У современных горожан понимания корней, конечно, мало, тогда это может прийти через прикосновение к русской культуре, к языку. Когда мы вдруг начинаем понимать, что князь Мышкин — это мы. Что мы всегда, во всех отношениях будем вести себя как он. И это не только то, чем мы восхищаемся, но и то, чем мы хотим быть. Литература — это тоже вход в русское. Но, конечно, самый прямой вход — это через церковь. И здесь есть то, что привлекает и отталкивает. Но если мы пройдём к сути, то это самые магистральные ворота, к русскому со всей осмысленностью, тогда это превратится в зарево метафизического пожара, тогда мы превратимся в русских до неприличия в полном смысле. Потому что в церкви мы приближаемся ещё и к тому, что даже глубже, чем «русский» — к бытию, к Богу, и это правильный путь, но без русской православной церкви, а она имеет тут огромное, фундаментальное значение, я бы сказал такое же, как и «православная», и «церковь» — все три слова одинаково значимы. Мы не входим в эту реальность без всех трёх составляющих. А ещё я думаю, что это трудно и одновременно очень конкретно, этот путь каждый человек сам понимает, насколько он русский. Это не совместимо с обывательщиной, потому что это поиск в сторону русского.
Как, например, Моторола говорит: «Русских убивают, я пойду их защищать». Физически это его не трогает, денег он от этого не получает. Что его влечёт? Вот это русское. Не принято говорить об Игоре Стрелкове, и его политическая история довольно сложная, но его жест, когда он пошёл в Славянск —им двигало чисто русское. В защите Новороссии русское обнаружило само себя.
При попытке найти в этом что-то политическое появляются манипуляции, но импульс! Один пошёл, а другой нет, один встал на защиту, другой стал сомневаться. То есть на таких событиях, как война, особенно Священная война, которая идёт в Новороссии, русское обнажает себя, свою сущность.
После того, как Крым стал нашим, мы с Владимиром Ивановичем Добреньковым на заседании факультетского совета социологии в МГУ попросили: «Давайте сделаем круглый стол по Крыму.

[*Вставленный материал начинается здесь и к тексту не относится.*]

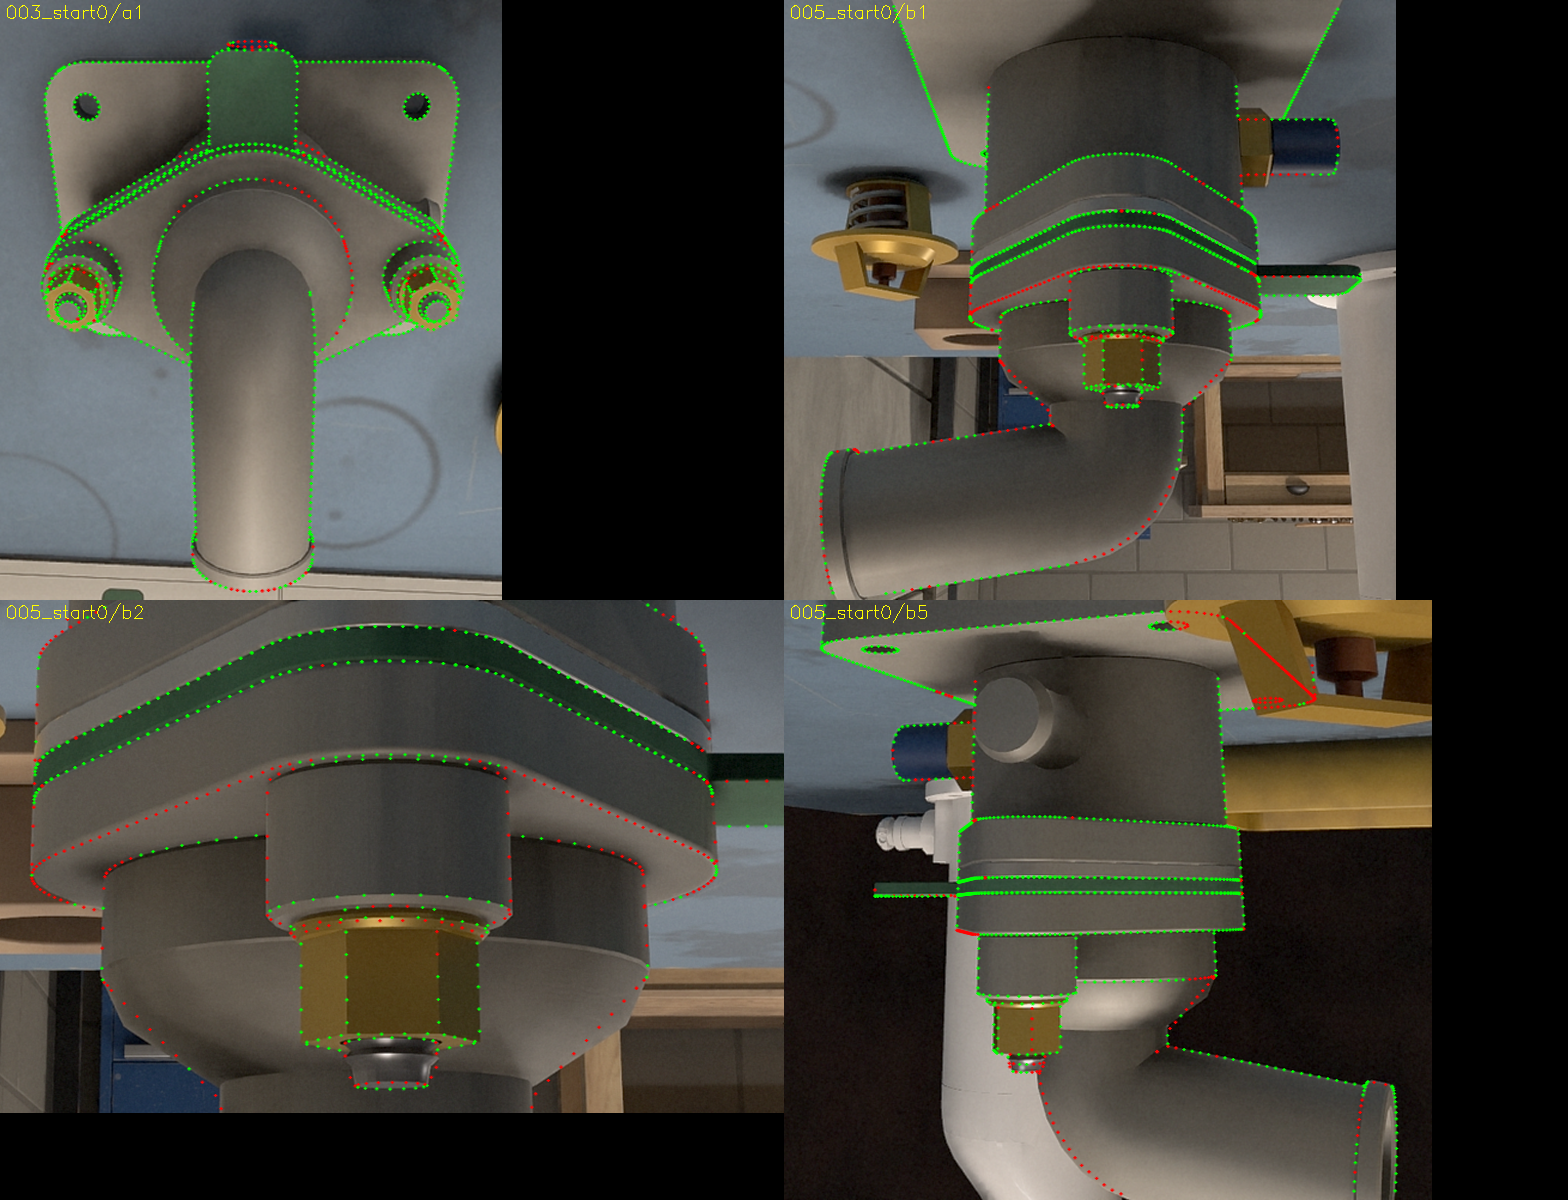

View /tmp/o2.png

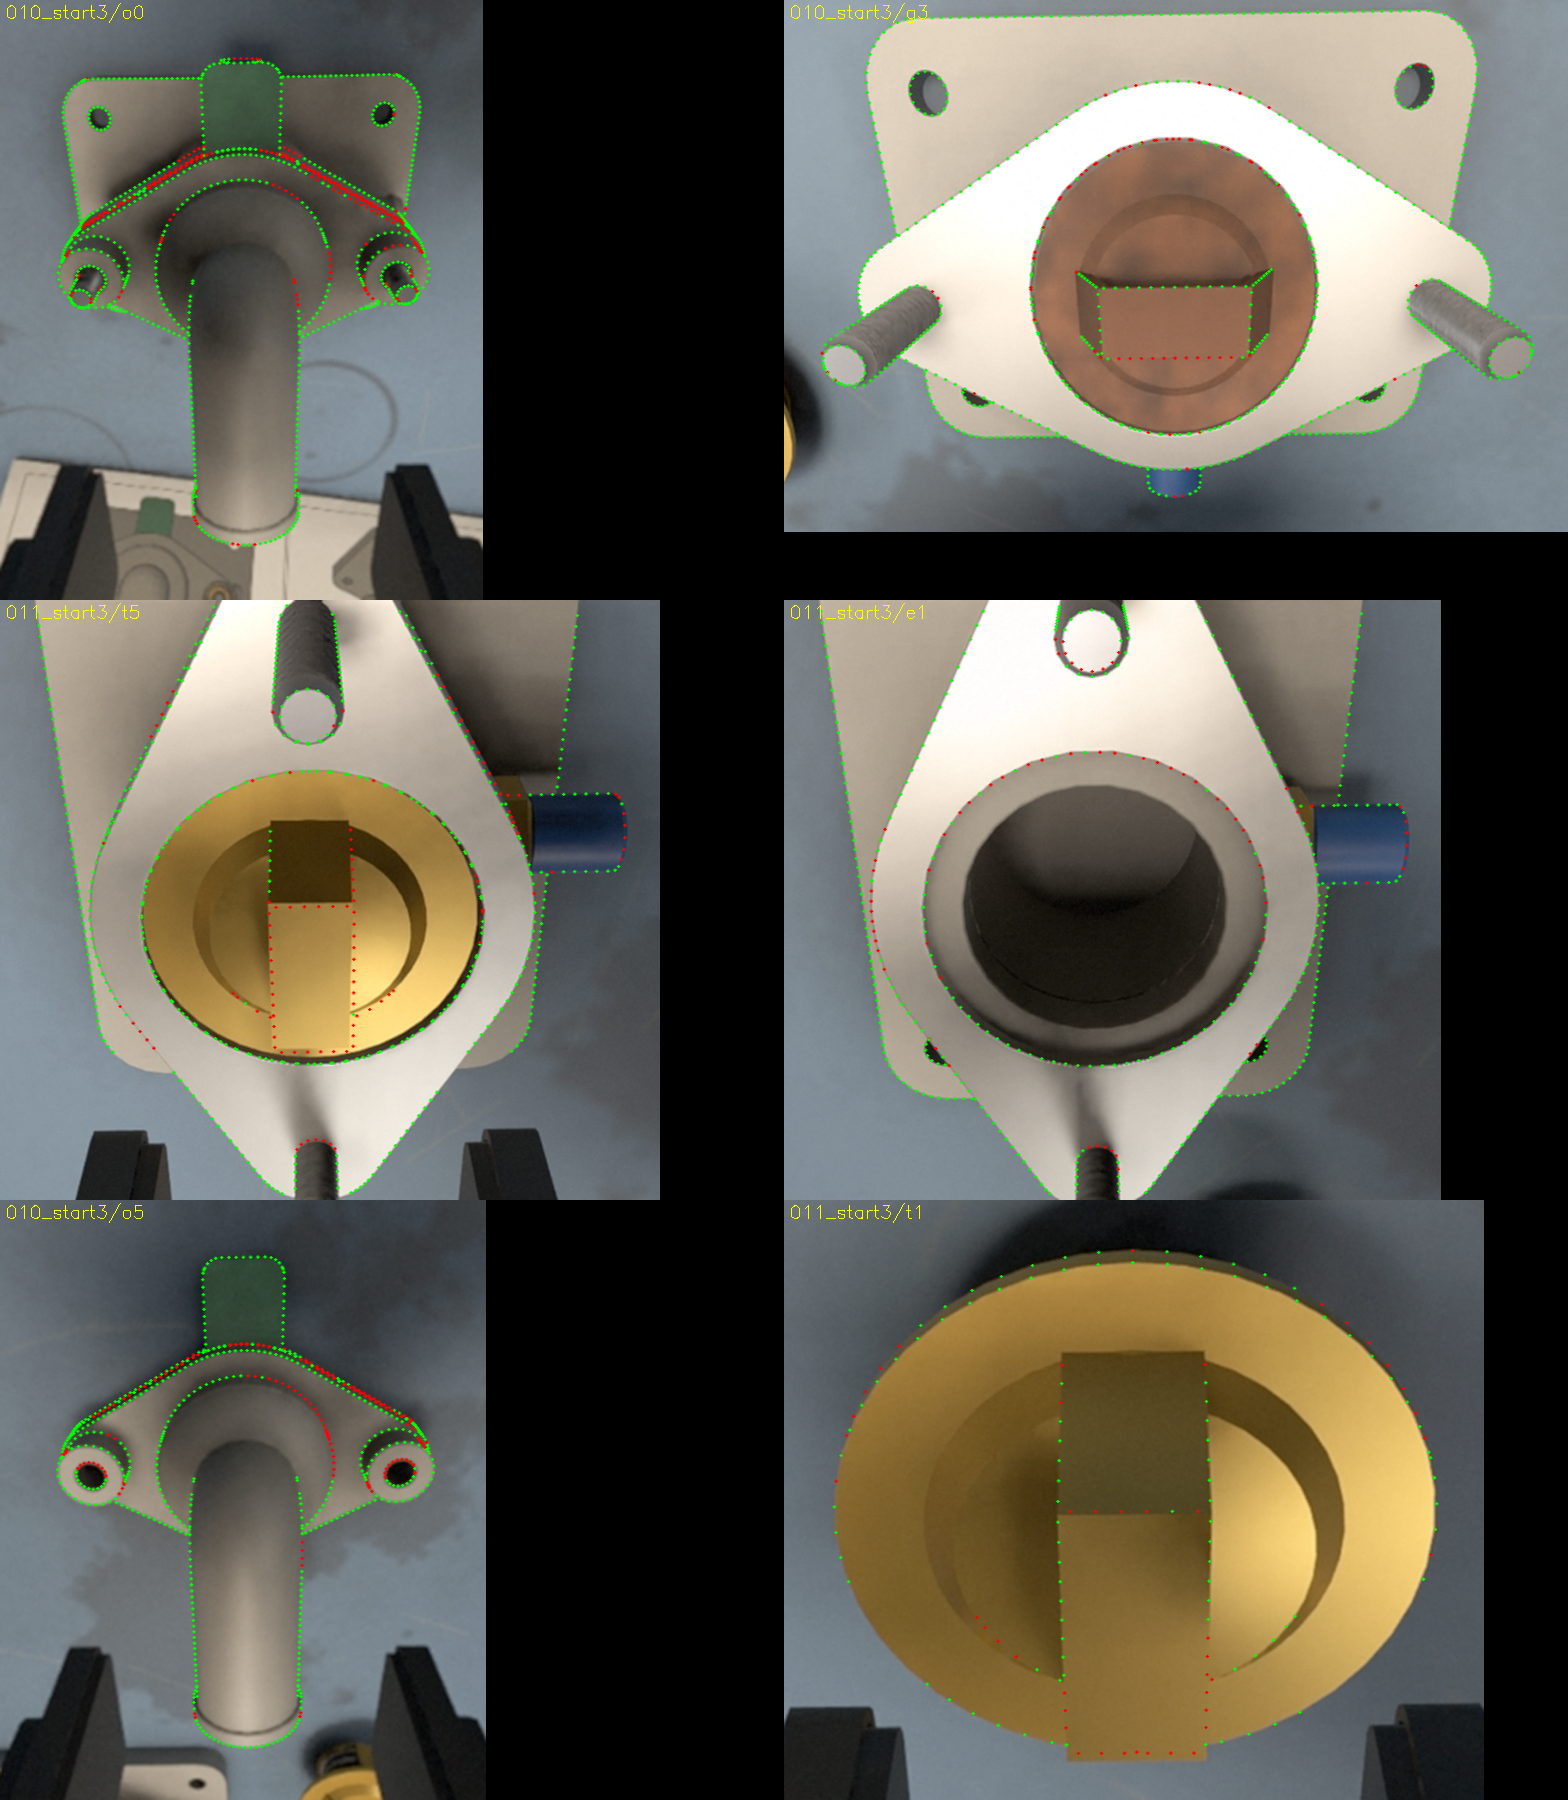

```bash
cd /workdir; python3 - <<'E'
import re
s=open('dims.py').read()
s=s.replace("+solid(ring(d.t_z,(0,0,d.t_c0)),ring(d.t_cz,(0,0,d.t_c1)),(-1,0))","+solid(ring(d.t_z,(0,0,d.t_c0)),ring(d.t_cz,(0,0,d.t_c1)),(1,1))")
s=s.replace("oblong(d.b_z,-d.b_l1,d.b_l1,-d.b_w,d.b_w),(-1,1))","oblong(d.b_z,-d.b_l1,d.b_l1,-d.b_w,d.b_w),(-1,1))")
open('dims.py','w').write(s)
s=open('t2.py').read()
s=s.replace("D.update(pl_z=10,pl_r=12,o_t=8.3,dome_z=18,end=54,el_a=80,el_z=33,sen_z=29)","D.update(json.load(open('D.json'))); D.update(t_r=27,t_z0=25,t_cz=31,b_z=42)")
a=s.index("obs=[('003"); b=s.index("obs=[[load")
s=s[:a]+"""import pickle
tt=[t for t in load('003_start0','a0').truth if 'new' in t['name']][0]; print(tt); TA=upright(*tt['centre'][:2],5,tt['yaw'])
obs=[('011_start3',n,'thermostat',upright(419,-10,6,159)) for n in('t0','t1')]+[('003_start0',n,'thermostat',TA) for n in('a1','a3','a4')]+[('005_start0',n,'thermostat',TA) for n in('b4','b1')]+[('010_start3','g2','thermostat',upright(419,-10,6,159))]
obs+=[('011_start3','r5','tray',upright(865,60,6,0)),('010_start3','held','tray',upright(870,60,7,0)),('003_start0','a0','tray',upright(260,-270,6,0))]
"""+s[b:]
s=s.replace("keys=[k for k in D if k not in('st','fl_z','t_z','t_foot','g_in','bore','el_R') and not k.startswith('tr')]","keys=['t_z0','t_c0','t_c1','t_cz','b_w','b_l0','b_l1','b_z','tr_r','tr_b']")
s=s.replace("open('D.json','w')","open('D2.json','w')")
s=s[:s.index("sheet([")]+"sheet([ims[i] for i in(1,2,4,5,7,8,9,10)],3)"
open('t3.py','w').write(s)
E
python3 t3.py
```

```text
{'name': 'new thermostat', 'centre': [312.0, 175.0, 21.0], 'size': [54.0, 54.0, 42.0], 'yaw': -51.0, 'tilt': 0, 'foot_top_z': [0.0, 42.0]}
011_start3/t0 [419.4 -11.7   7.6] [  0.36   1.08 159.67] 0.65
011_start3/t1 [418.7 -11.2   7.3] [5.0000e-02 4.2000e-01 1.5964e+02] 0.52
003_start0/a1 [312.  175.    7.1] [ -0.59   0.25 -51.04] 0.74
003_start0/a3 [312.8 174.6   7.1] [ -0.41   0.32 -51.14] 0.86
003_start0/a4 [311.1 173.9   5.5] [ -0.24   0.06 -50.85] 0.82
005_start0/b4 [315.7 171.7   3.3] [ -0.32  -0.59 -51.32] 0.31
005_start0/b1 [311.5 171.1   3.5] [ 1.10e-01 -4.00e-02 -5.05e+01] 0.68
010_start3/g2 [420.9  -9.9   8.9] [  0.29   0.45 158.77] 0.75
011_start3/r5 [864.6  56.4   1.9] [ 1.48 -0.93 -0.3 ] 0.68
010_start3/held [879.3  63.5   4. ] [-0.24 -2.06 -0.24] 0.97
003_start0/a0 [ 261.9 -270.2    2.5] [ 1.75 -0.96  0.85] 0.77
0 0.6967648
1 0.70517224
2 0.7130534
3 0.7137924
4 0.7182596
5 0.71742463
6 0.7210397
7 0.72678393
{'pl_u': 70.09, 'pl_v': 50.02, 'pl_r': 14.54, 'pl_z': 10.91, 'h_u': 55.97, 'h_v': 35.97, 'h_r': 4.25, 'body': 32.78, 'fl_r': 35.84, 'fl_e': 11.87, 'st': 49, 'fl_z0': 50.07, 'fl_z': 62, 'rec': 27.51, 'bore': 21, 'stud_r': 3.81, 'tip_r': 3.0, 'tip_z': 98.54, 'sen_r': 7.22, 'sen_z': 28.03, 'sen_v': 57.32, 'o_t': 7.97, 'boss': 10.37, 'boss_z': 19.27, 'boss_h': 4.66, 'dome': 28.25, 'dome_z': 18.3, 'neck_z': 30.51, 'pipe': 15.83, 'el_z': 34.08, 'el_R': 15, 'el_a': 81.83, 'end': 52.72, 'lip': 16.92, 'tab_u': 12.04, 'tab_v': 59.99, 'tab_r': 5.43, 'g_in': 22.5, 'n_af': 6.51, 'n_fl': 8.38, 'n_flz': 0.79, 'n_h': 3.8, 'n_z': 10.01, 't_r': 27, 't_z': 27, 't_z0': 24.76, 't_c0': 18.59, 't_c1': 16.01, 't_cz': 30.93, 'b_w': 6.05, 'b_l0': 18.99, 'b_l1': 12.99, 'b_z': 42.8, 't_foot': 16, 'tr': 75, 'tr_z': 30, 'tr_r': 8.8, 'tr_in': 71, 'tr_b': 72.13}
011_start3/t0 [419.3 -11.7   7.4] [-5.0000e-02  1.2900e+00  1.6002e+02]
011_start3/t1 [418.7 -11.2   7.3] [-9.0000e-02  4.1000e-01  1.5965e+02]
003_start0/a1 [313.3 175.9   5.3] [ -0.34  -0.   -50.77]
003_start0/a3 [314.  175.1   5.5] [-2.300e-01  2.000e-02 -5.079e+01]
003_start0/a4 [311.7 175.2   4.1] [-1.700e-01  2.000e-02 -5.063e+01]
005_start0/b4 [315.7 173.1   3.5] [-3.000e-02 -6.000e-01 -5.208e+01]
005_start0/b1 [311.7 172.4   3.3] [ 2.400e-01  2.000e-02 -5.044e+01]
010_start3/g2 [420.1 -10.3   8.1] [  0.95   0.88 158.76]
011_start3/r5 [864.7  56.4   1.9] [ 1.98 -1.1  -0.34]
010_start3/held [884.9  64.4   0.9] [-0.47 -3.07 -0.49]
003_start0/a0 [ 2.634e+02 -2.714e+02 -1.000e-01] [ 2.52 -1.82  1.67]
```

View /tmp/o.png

И о судьбе Украины». Ведь это естественно, все кричат «Крым наш», и мы в первых рядах, конечно. Мы звоним Садовничему, и он говорит: «Погодите, не надо, надо подождать, чем кончится». Так вот, было разделение: Садовничий вёл себя как обычный ректор, а мы вели себя как деканы и завкафедрой, но русские. Вот в чём отличие. Вот русский декан и русский завкафедрой принимают одно решение, которое в данном случае выносится за скобки. В реальности в Украине были филиалы МГУ, и тут трудно сказать, если бы в моём ведении находились эти филиалы, как поступил бы я.
Моторолу никто не звал, Стрелкова никто не отправлял. Это стихия русского начала. Важно, что никто из них не является профессиональным националистом. Это просто русские. Они обнаруживаются не просто в подвиге, ведь подвиг человек может сделать по личным соображениям, по идеологическим соображениям. А есть подвиг, который человек делает только по русским соображениям, ничего для него не имеет значения, кроме русского. Пусть определение русского будет в этой невыразимой достоверности, которую каждый из нас понимает, но когда мы пытаемся придать этому форму, то всё кажется неполным, неточным и даже неправильным.